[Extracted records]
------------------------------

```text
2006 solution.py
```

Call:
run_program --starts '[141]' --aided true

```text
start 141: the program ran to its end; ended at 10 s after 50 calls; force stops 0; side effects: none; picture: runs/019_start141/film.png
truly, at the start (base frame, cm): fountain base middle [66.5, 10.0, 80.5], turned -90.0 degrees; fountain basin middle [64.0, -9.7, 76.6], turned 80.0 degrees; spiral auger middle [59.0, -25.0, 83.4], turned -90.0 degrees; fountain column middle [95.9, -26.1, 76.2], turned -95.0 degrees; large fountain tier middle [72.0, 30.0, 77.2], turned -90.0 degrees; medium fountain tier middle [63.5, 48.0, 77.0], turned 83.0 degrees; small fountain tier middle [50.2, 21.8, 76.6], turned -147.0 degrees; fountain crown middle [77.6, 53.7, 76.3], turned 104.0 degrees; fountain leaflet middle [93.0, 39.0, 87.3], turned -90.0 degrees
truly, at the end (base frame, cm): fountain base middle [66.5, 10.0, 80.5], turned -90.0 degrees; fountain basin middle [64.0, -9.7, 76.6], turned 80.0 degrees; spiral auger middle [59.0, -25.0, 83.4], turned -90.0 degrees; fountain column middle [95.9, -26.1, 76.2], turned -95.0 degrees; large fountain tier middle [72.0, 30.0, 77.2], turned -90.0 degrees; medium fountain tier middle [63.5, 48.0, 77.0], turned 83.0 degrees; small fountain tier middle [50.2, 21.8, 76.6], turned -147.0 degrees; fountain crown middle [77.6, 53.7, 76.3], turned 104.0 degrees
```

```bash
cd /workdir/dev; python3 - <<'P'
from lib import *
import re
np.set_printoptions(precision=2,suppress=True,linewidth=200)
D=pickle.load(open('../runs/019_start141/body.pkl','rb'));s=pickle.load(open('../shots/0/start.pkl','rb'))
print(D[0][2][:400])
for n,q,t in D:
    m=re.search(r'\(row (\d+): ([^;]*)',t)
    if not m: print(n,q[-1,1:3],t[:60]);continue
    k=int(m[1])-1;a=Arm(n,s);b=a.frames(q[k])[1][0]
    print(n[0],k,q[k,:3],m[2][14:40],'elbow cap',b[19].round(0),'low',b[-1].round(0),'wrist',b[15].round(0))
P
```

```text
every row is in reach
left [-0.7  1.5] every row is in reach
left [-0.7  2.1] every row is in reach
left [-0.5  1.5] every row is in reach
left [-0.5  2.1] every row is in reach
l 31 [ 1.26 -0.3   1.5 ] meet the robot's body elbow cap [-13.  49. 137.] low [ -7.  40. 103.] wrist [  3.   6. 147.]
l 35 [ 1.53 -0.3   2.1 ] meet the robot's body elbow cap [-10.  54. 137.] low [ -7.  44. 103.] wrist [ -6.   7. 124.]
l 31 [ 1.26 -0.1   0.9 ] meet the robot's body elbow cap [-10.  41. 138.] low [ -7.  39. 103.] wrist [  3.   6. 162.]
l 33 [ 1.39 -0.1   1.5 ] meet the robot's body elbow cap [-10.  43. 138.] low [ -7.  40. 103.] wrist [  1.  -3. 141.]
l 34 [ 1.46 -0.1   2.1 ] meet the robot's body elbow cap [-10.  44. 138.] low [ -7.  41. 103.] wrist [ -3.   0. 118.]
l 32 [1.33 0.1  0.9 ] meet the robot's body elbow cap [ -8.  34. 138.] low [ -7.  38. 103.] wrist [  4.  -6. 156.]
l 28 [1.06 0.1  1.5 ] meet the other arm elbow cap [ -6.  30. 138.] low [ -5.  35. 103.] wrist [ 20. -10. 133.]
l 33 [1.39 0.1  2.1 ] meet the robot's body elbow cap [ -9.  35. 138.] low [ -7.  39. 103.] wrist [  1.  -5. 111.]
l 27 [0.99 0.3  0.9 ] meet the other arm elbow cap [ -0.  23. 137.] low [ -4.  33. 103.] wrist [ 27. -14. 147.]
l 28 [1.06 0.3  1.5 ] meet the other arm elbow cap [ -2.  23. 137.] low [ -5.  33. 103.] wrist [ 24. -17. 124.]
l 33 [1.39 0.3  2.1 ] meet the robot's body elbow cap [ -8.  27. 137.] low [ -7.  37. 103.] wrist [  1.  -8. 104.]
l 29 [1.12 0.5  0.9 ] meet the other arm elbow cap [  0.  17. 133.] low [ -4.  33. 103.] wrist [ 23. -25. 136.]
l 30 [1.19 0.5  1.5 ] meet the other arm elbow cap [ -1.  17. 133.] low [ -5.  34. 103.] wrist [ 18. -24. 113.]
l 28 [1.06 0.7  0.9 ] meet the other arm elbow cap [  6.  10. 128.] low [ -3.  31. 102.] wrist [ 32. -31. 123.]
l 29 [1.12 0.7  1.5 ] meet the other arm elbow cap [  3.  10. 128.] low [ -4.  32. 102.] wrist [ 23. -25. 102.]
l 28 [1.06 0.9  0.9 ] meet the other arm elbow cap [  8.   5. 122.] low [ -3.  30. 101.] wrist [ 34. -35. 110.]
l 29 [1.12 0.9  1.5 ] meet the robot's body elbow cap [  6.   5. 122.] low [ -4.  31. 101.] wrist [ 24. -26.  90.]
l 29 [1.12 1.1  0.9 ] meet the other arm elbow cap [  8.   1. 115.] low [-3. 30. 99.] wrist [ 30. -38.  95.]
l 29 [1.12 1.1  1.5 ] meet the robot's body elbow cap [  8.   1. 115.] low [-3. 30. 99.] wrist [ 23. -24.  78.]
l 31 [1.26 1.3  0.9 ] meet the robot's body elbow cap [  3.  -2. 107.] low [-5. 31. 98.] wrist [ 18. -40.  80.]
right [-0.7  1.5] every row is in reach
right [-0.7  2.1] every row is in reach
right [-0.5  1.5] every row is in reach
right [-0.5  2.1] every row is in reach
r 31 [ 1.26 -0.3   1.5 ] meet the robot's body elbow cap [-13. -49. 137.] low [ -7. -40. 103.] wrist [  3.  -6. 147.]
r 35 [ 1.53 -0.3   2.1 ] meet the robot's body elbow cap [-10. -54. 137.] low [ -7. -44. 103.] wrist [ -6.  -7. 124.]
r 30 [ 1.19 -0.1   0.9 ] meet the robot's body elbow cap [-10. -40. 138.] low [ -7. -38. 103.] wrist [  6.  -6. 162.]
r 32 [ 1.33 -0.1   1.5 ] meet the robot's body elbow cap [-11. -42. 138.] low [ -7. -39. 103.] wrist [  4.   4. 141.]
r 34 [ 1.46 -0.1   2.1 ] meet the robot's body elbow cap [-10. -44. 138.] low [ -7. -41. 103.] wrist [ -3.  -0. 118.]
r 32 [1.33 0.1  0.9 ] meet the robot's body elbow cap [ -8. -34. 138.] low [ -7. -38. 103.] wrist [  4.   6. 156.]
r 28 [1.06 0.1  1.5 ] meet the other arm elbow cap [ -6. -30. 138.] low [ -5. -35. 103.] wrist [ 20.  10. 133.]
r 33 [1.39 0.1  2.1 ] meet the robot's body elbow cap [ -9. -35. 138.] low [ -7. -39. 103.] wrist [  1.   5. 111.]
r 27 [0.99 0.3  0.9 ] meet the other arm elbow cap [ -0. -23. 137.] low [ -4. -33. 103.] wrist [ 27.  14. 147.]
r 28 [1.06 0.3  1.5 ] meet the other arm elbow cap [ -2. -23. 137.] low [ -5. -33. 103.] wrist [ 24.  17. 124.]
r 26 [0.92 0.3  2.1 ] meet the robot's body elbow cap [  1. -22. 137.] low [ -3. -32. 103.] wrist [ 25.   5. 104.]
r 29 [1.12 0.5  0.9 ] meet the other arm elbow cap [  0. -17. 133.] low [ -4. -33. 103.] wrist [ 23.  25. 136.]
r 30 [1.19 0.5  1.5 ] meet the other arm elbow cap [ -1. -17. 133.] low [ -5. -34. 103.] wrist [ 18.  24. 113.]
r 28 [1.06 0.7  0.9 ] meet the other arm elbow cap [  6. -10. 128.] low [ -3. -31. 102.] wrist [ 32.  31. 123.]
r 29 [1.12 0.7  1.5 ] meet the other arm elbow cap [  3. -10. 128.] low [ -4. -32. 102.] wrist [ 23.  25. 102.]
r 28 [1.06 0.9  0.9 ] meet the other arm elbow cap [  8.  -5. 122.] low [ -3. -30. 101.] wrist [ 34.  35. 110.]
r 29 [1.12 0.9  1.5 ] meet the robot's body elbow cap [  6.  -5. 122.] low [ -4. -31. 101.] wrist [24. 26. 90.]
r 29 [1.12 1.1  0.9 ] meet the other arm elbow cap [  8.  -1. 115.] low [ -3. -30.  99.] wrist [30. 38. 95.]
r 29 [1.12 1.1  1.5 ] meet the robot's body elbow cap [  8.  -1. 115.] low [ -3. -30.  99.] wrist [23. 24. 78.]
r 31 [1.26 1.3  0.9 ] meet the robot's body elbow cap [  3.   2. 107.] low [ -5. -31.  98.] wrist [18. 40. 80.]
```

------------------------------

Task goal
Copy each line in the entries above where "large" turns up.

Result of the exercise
truly, at the start (base frame, cm): fountain base middle [66.5, 10.0, 80.5], turned -90.0 degrees; fountain basin middle [64.0, -9.7, 76.6], turned 80.0 degrees; spiral auger middle [59.0, -25.0, 83.4], turned -90.0 degrees; fountain column middle [95.9, -26.1, 76.2], turned -95.0 degrees; large fountain tier middle [72.0, 30.0, 77.2], turned -90.0 degrees; medium fountain tier middle [63.5, 48.0, 77.0], turned 83.0 degrees; small fountain tier middle [50.2, 21.8, 76.6], turned -147.0 degrees; fountain crown middle [77.6, 53.7, 76.3], turned 104.0 degrees; fountain leaflet middle [93.0, 39.0, 87.3], turned -90.0 degrees
truly, at the end (base frame, cm): fountain base middle [66.5, 10.0, 80.5], turned -90.0 degrees; fountain basin middle [64.0, -9.7, 76.6], turned 80.0 degrees; spiral auger middle [59.0, -25.0, 83.4], turned -90.0 degrees; fountain column middle [95.9, -26.1, 76.2], turned -95.0 degrees; large fountain tier middle [72.0, 30.0, 77.2], turned -90.0 degrees; medium fountain tier middle [63.5, 48.0, 77.0], turned 83.0 degrees; small fountain tier middle [50.2, 21.8, 76.6], turned -147.0 degrees; fountain crown middle [77.6, 53.7, 76.3], turned 104.0 degrees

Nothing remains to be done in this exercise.